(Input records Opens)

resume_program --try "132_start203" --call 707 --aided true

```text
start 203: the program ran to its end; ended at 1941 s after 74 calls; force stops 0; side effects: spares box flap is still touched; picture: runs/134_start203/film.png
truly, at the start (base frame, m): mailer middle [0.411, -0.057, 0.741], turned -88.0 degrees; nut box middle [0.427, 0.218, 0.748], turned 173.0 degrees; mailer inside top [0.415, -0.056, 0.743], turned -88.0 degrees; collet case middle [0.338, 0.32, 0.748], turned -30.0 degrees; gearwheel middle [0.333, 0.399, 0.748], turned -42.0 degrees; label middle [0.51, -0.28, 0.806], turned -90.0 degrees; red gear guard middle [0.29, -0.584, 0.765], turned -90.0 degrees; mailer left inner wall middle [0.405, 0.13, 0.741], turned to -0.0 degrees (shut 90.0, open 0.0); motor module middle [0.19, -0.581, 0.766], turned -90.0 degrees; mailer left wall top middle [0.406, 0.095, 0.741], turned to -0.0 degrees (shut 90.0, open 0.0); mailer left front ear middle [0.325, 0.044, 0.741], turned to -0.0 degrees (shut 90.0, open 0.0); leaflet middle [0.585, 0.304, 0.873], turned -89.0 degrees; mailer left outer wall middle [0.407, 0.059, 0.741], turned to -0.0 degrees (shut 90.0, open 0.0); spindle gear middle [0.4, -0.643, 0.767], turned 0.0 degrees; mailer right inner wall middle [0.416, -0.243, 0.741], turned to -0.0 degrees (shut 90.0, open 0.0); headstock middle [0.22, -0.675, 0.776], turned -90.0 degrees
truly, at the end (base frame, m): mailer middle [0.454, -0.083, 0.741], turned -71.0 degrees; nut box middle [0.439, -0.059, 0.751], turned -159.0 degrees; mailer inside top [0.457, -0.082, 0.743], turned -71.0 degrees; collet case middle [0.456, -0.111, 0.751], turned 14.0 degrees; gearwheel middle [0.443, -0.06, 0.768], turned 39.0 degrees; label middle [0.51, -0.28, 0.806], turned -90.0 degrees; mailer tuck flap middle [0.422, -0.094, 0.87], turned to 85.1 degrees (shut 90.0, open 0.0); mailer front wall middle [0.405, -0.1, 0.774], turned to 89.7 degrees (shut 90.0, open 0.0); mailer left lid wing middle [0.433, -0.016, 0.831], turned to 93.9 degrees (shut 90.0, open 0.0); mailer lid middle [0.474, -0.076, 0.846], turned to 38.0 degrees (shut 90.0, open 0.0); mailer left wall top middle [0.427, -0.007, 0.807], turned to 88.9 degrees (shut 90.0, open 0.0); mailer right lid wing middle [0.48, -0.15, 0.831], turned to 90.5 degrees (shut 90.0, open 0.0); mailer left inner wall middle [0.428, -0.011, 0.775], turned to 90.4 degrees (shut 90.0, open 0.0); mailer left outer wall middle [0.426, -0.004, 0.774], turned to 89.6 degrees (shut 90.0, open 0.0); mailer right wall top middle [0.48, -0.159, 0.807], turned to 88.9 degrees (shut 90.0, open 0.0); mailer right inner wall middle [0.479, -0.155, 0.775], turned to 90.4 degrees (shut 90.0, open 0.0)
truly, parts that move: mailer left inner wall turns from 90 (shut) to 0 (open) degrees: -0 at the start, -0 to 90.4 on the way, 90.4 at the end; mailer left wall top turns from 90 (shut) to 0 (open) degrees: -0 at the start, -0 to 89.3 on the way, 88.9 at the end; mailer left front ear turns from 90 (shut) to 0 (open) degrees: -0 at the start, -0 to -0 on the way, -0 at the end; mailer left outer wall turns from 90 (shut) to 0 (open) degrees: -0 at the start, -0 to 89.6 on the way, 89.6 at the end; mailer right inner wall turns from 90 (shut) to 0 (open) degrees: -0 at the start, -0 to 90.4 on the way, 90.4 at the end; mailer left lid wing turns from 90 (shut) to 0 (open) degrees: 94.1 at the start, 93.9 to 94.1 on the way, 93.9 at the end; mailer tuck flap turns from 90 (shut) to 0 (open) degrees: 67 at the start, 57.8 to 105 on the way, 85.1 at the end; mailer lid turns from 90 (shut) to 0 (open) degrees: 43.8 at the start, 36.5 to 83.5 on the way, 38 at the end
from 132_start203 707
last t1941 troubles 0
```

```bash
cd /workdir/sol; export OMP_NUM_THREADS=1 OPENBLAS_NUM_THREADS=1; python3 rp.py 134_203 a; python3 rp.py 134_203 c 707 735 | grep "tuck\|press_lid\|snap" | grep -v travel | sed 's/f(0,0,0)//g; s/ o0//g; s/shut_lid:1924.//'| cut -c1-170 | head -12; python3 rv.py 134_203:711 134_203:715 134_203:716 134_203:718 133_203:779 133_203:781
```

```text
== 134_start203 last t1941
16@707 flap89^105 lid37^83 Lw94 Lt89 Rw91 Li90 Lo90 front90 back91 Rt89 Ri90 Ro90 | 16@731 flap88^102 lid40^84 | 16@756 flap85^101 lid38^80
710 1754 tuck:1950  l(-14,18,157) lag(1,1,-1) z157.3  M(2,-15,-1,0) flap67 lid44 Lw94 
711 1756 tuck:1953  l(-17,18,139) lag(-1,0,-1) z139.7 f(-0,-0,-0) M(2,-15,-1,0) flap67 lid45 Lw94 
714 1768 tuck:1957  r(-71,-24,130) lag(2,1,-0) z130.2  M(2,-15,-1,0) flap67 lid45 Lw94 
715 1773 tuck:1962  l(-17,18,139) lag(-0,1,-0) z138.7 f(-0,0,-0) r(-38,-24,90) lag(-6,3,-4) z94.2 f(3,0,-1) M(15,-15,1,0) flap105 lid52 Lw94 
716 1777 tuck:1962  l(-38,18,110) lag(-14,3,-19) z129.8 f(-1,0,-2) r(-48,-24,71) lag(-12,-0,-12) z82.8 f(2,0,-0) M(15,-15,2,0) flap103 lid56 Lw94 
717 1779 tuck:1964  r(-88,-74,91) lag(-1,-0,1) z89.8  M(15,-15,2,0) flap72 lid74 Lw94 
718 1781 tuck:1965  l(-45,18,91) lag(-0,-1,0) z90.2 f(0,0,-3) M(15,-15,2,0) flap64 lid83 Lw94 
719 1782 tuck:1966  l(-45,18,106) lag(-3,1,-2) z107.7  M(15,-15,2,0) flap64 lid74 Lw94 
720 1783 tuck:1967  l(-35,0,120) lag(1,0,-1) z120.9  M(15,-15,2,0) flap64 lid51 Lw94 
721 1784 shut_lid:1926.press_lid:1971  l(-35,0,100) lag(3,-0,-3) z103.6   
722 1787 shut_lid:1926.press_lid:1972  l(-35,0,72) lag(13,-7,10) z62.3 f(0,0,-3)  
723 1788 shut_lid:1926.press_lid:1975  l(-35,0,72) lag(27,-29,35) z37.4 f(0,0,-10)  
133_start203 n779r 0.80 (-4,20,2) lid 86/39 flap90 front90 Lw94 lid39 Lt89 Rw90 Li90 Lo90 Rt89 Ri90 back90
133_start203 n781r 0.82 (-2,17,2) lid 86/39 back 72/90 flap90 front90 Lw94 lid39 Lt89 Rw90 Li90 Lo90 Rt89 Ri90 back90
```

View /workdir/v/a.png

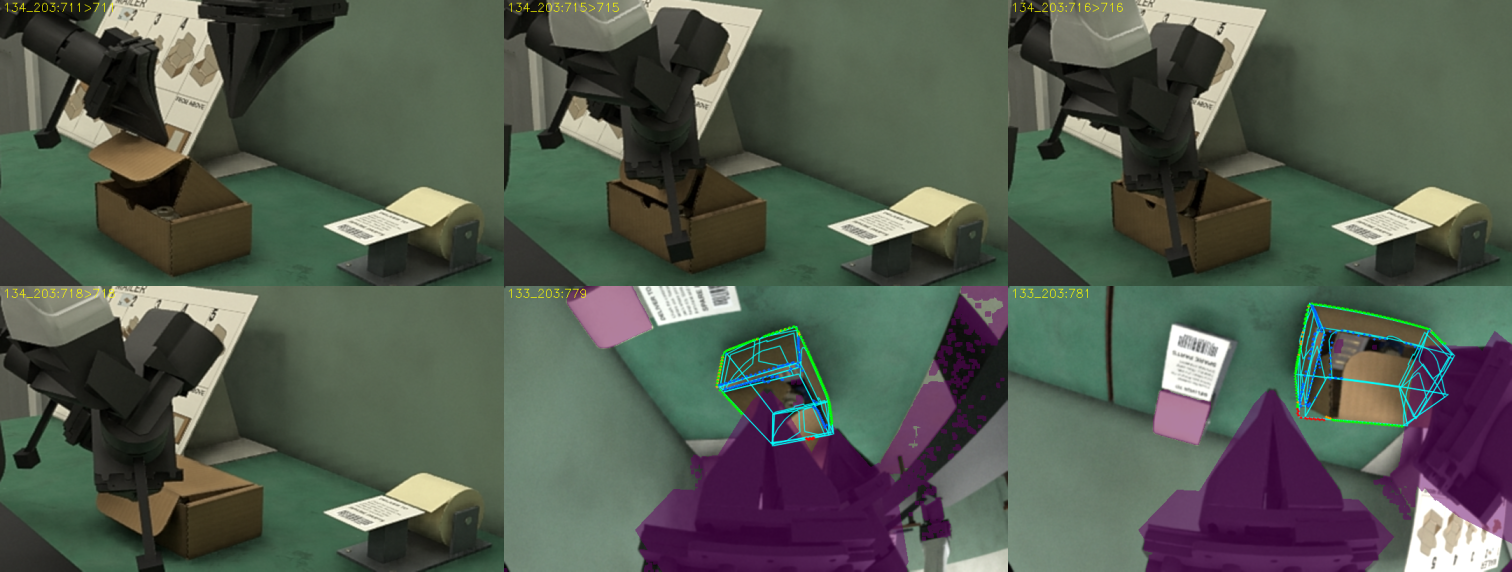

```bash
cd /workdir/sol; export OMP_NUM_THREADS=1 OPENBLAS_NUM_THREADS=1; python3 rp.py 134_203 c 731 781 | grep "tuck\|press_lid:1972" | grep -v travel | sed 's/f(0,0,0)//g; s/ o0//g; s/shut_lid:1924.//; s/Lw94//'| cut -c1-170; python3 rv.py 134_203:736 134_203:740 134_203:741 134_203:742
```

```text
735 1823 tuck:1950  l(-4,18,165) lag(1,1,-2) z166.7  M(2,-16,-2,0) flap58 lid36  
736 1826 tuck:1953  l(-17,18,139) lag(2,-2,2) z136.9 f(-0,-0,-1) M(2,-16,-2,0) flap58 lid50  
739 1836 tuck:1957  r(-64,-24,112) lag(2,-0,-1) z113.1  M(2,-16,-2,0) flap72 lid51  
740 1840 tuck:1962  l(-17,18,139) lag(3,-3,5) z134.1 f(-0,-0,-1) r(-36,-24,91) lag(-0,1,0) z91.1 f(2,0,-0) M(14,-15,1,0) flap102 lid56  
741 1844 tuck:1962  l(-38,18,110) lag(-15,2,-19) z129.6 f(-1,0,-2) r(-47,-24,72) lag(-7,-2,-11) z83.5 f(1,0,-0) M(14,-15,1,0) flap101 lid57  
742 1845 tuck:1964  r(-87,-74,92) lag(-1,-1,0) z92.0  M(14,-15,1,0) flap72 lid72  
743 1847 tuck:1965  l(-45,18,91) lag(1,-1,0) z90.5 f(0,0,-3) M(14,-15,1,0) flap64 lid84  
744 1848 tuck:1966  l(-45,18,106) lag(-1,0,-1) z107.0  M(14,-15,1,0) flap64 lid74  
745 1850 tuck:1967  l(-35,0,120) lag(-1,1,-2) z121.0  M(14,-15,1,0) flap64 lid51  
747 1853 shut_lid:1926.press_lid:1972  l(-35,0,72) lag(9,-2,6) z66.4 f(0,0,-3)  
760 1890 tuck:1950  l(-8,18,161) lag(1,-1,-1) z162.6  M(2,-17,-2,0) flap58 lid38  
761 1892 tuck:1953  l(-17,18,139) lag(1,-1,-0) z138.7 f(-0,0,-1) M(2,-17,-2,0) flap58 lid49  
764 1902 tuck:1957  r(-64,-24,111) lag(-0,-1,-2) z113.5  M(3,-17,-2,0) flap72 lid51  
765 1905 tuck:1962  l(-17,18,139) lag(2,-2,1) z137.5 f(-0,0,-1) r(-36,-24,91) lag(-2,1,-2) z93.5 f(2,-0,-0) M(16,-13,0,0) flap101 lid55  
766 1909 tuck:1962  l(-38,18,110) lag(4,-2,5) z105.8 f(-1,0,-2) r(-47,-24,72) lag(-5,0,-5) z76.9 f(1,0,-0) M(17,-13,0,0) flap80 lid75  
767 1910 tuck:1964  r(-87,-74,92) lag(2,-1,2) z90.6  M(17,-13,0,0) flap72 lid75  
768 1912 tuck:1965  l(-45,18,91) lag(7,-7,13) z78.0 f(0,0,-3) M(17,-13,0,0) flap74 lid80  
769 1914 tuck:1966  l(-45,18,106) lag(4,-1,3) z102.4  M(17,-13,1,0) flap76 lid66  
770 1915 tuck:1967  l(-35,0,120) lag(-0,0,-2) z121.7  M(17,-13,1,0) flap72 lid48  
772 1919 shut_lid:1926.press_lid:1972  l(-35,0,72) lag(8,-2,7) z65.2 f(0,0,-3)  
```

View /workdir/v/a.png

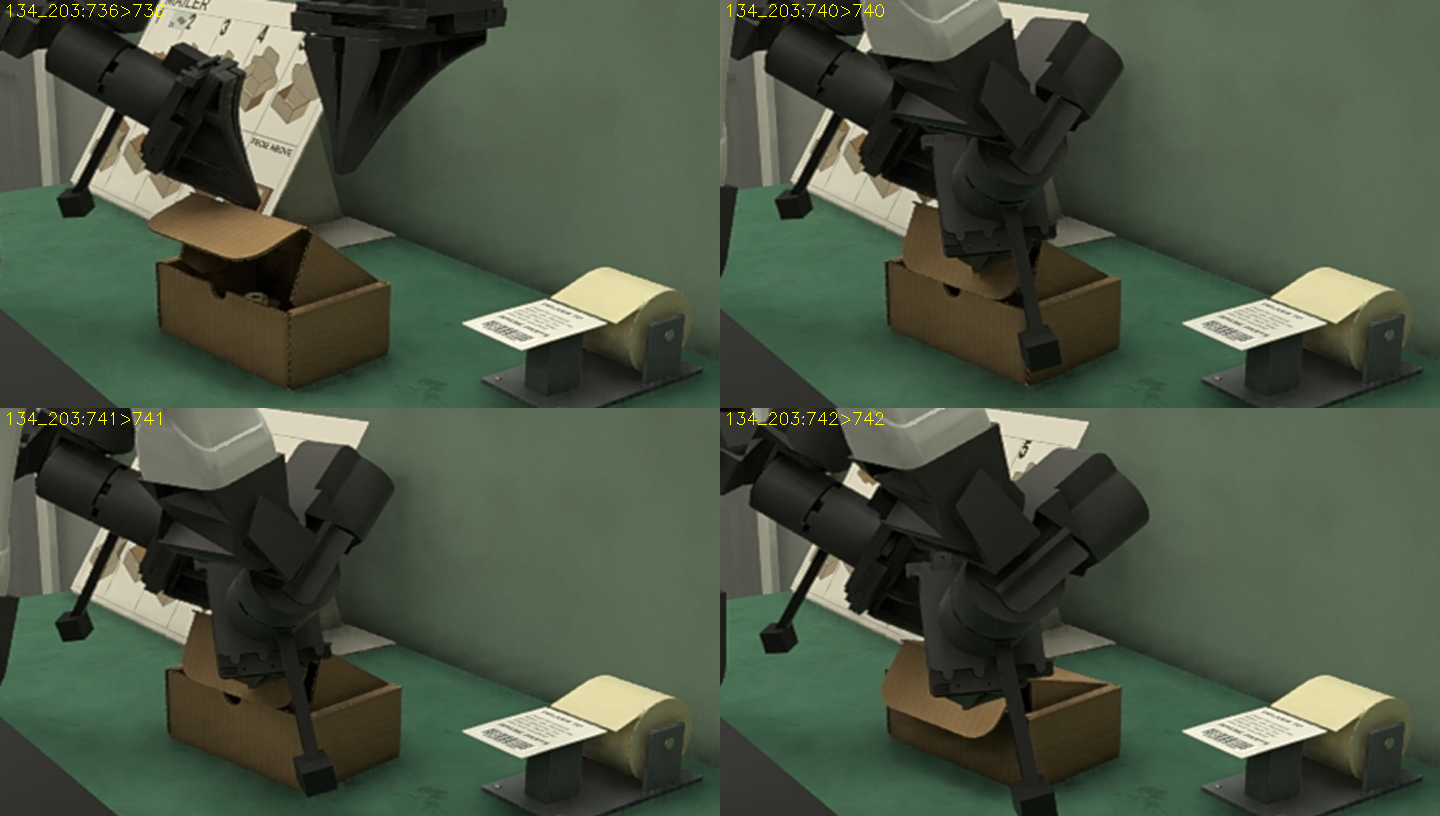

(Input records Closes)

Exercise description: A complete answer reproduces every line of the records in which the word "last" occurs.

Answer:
last t1941 troubles 0
== 134_start203 last t1941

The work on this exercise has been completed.